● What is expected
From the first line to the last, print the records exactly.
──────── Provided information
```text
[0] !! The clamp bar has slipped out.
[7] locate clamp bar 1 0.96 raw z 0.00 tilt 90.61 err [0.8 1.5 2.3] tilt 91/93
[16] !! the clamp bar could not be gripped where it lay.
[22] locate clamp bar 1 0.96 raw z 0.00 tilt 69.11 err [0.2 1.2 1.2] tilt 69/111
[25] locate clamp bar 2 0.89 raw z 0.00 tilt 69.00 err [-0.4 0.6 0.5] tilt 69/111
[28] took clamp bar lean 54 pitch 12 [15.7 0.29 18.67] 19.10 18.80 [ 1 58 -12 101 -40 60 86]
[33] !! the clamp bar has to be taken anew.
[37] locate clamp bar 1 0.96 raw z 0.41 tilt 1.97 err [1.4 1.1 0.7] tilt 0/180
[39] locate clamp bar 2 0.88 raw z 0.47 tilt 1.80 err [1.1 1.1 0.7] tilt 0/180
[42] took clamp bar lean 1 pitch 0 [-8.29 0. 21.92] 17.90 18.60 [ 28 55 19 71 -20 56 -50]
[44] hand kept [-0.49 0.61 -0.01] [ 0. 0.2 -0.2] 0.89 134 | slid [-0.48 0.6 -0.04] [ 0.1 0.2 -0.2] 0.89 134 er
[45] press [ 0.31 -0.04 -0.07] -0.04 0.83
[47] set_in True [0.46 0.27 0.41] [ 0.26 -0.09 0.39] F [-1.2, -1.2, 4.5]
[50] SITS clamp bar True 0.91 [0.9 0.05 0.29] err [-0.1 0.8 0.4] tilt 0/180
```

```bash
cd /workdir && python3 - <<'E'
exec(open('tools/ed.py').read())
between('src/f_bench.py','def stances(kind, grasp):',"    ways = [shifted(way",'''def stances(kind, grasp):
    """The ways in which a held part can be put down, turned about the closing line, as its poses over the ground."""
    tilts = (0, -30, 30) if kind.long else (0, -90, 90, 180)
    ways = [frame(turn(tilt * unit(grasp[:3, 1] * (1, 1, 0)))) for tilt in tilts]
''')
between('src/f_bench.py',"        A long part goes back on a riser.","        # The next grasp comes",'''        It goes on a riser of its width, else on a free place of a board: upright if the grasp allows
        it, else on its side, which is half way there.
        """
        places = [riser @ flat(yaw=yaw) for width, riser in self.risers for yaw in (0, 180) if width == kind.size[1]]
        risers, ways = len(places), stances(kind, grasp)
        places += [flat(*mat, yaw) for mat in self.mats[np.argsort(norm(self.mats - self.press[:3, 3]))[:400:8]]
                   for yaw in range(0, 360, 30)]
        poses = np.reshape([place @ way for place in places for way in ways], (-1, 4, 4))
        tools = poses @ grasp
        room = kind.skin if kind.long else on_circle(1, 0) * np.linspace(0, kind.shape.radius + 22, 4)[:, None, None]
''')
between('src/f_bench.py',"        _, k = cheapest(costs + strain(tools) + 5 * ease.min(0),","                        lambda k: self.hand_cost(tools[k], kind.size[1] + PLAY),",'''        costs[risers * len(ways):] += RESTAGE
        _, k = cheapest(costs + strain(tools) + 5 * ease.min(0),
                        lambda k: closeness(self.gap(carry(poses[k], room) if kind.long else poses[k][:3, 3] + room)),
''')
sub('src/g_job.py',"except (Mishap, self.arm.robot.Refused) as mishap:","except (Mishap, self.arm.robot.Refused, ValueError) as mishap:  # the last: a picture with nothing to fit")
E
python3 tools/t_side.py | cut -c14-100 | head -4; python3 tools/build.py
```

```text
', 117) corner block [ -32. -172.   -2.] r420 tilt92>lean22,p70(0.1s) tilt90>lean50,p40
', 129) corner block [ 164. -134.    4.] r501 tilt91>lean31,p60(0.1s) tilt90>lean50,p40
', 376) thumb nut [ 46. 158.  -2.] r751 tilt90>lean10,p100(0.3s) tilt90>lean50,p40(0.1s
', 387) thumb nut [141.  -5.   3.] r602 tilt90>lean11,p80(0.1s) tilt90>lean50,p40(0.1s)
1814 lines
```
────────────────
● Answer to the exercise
```text
[0] !! The clamp bar has slipped out.
[7] locate clamp bar 1 0.96 raw z 0.00 tilt 90.61 err [0.8 1.5 2.3] tilt 91/93
[16] !! the clamp bar could not be gripped where it lay.
[22] locate clamp bar 1 0.96 raw z 0.00 tilt 69.11 err [0.2 1.2 1.2] tilt 69/111
[25] locate clamp bar 2 0.89 raw z 0.00 tilt 69.00 err [-0.4 0.6 0.5] tilt 69/111
[28] took clamp bar lean 54 pitch 12 [15.7 0.29 18.67] 19.10 18.80 [ 1 58 -12 101 -40 60 86]
[33] !! the clamp bar has to be taken anew.
[37] locate clamp bar 1 0.96 raw z 0.41 tilt 1.97 err [1.4 1.1 0.7] tilt 0/180
[39] locate clamp bar 2 0.88 raw z 0.47 tilt 1.80 err [1.1 1.1 0.7] tilt 0/180
[42] took clamp bar lean 1 pitch 0 [-8.29 0. 21.92] 17.90 18.60 [ 28 55 19 71 -20 56 -50]
[44] hand kept [-0.49 0.61 -0.01] [ 0. 0.2 -0.2] 0.89 134 | slid [-0.48 0.6 -0.04] [ 0.1 0.2 -0.2] 0.89 134 er
[45] press [ 0.31 -0.04 -0.07] -0.04 0.83
[47] set_in True [0.46 0.27 0.41] [ 0.26 -0.09 0.39] F [-1.2, -1.2, 4.5]
[50] SITS clamp bar True 0.91 [0.9 0.05 0.29] err [-0.1 0.8 0.4] tilt 0/180
```

```bash
cd /workdir && python3 - <<'E'
exec(open('tools/ed.py').read())
between('src/f_bench.py','def stances(kind, grasp):',"    ways = [shifted(way",'''def stances(kind, grasp):
    """The ways in which a held part can be put down, turned about the closing line, as its poses over the ground."""
    tilts = (0, -30, 30) if kind.long else (0, -90, 90, 180)
    ways = [frame(turn(tilt * unit(grasp[:3, 1] * (1, 1, 0)))) for tilt in tilts]
''')
between('src/f_bench.py',"        A long part goes back on a riser.","        # The next grasp comes",'''        It goes on a riser of its width, else on a free place of a board: upright if the grasp allows
        it, else on its side, which is half way there.
        """
        places = [riser @ flat(yaw=yaw) for width, riser in self.risers for yaw in (0, 180) if width == kind.size[1]]
        risers, ways = len(places), stances(kind, grasp)
        places += [flat(*mat, yaw) for mat in self.mats[np.argsort(norm(self.mats - self.press[:3, 3]))[:400:8]]
                   for yaw in range(0, 360, 30)]
        poses = np.reshape([place @ way for place in places for way in ways], (-1, 4, 4))
        tools = poses @ grasp
        room = kind.skin if kind.long else on_circle(1, 0) * np.linspace(0, kind.shape.radius + 22, 4)[:, None, None]
''')
between('src/f_bench.py',"        _, k = cheapest(costs + strain(tools) + 5 * ease.min(0),","                        lambda k: self.hand_cost(tools[k], kind.size[1] + PLAY),",'''        costs[risers * len(ways):] += RESTAGE
        _, k = cheapest(costs + strain(tools) + 5 * ease.min(0),
                        lambda k: closeness(self.gap(carry(poses[k], room) if kind.long else poses[k][:3, 3] + room)),
''')
sub('src/g_job.py',"except (Mishap, self.arm.robot.Refused) as mishap:","except (Mishap, self.arm.robot.Refused, ValueError) as mishap:  # the last: a picture with nothing to fit")
E
python3 tools/t_side.py | cut -c14-100 | head -4; python3 tools/build.py
```

```text
', 117) corner block [ -32. -172.   -2.] r420 tilt92>lean22,p70(0.1s) tilt90>lean50,p40
', 129) corner block [ 164. -134.    4.] r501 tilt91>lean31,p60(0.1s) tilt90>lean50,p40
', 376) thumb nut [ 46. 158.  -2.] r751 tilt90>lean10,p100(0.3s) tilt90>lean50,p40(0.1s
', 387) thumb nut [141.  -5.   3.] r602 tilt90>lean11,p80(0.1s) tilt90>lean50,p40(0.1s)
1814 lines
```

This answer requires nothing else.